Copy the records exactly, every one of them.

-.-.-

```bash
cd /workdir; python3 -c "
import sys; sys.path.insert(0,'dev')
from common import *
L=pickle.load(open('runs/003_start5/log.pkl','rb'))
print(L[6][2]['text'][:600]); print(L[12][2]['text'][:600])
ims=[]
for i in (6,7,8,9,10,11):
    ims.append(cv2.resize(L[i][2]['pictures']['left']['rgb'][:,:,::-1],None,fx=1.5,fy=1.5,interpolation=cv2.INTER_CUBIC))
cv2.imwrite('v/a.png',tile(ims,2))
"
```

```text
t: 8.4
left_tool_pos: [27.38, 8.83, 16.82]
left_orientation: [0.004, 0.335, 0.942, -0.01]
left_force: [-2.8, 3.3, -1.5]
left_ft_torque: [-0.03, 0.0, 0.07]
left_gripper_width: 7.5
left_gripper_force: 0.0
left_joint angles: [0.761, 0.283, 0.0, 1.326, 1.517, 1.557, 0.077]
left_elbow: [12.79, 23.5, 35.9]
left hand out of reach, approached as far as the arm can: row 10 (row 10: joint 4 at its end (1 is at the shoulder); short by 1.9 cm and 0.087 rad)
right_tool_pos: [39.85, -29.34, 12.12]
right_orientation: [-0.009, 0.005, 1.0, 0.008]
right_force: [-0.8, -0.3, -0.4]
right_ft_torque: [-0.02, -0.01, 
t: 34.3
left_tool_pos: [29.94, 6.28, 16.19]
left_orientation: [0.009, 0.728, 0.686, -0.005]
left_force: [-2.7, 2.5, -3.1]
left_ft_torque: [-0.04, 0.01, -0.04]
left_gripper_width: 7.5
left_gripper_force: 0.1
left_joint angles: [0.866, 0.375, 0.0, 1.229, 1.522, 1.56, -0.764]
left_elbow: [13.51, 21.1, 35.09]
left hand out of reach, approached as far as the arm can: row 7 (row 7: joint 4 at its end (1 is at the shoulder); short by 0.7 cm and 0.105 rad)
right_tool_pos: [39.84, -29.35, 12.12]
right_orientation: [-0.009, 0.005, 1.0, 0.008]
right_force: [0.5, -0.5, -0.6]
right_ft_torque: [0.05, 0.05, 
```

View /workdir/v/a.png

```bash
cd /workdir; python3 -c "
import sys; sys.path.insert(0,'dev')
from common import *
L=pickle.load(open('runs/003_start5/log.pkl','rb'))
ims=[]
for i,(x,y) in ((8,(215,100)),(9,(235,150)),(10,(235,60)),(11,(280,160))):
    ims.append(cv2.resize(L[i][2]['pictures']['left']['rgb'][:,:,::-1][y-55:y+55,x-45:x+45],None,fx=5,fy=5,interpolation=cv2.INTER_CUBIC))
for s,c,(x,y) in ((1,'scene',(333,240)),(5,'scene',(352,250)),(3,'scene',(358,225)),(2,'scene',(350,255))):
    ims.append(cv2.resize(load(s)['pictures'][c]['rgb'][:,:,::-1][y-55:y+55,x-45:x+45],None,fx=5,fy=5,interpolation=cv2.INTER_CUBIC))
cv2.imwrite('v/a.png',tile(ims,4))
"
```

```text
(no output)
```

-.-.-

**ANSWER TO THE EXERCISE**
```bash
cd /workdir; python3 -c "
import sys; sys.path.insert(0,'dev')
from common import *
L=pickle.load(open('runs/003_start5/log.pkl','rb'))
print(L[6][2]['text'][:600]); print(L[12][2]['text'][:600])
ims=[]
for i in (6,7,8,9,10,11):
    ims.append(cv2.resize(L[i][2]['pictures']['left']['rgb'][:,:,::-1],None,fx=1.5,fy=1.5,interpolation=cv2.INTER_CUBIC))
cv2.imwrite('v/a.png',tile(ims,2))
"
```

```text
t: 8.4
left_tool_pos: [27.38, 8.83, 16.82]
left_orientation: [0.004, 0.335, 0.942, -0.01]
left_force: [-2.8, 3.3, -1.5]
left_ft_torque: [-0.03, 0.0, 0.07]
left_gripper_width: 7.5
left_gripper_force: 0.0
left_joint angles: [0.761, 0.283, 0.0, 1.326, 1.517, 1.557, 0.077]
left_elbow: [12.79, 23.5, 35.9]
left hand out of reach, approached as far as the arm can: row 10 (row 10: joint 4 at its end (1 is at the shoulder); short by 1.9 cm and 0.087 rad)
right_tool_pos: [39.85, -29.34, 12.12]
right_orientation: [-0.009, 0.005, 1.0, 0.008]
right_force: [-0.8, -0.3, -0.4]
right_ft_torque: [-0.02, -0.01, 
t: 34.3
left_tool_pos: [29.94, 6.28, 16.19]
left_orientation: [0.009, 0.728, 0.686, -0.005]
left_force: [-2.7, 2.5, -3.1]
left_ft_torque: [-0.04, 0.01, -0.04]
left_gripper_width: 7.5
left_gripper_force: 0.1
left_joint angles: [0.866, 0.375, 0.0, 1.229, 1.522, 1.56, -0.764]
left_elbow: [13.51, 21.1, 35.09]
left hand out of reach, approached as far as the arm can: row 7 (row 7: joint 4 at its end (1 is at the shoulder); short by 0.7 cm and 0.105 rad)
right_tool_pos: [39.84, -29.35, 12.12]
right_orientation: [-0.009, 0.005, 1.0, 0.008]
right_force: [0.5, -0.5, -0.6]
right_ft_torque: [0.05, 0.05, 
```

View /workdir/v/a.png

```bash
cd /workdir; python3 -c "
import sys; sys.path.insert(0,'dev')
from common import *
L=pickle.load(open('runs/003_start5/log.pkl','rb'))
ims=[]
for i,(x,y) in ((8,(215,100)),(9,(235,150)),(10,(235,60)),(11,(280,160))):
    ims.append(cv2.resize(L[i][2]['pictures']['left']['rgb'][:,:,::-1][y-55:y+55,x-45:x+45],None,fx=5,fy=5,interpolation=cv2.INTER_CUBIC))
for s,c,(x,y) in ((1,'scene',(333,240)),(5,'scene',(352,250)),(3,'scene',(358,225)),(2,'scene',(350,255))):
    ims.append(cv2.resize(load(s)['pictures'][c]['rgb'][:,:,::-1][y-55:y+55,x-45:x+45],None,fx=5,fy=5,interpolation=cv2.INTER_CUBIC))
cv2.imwrite('v/a.png',tile(ims,4))
"
```

```text
(no output)
```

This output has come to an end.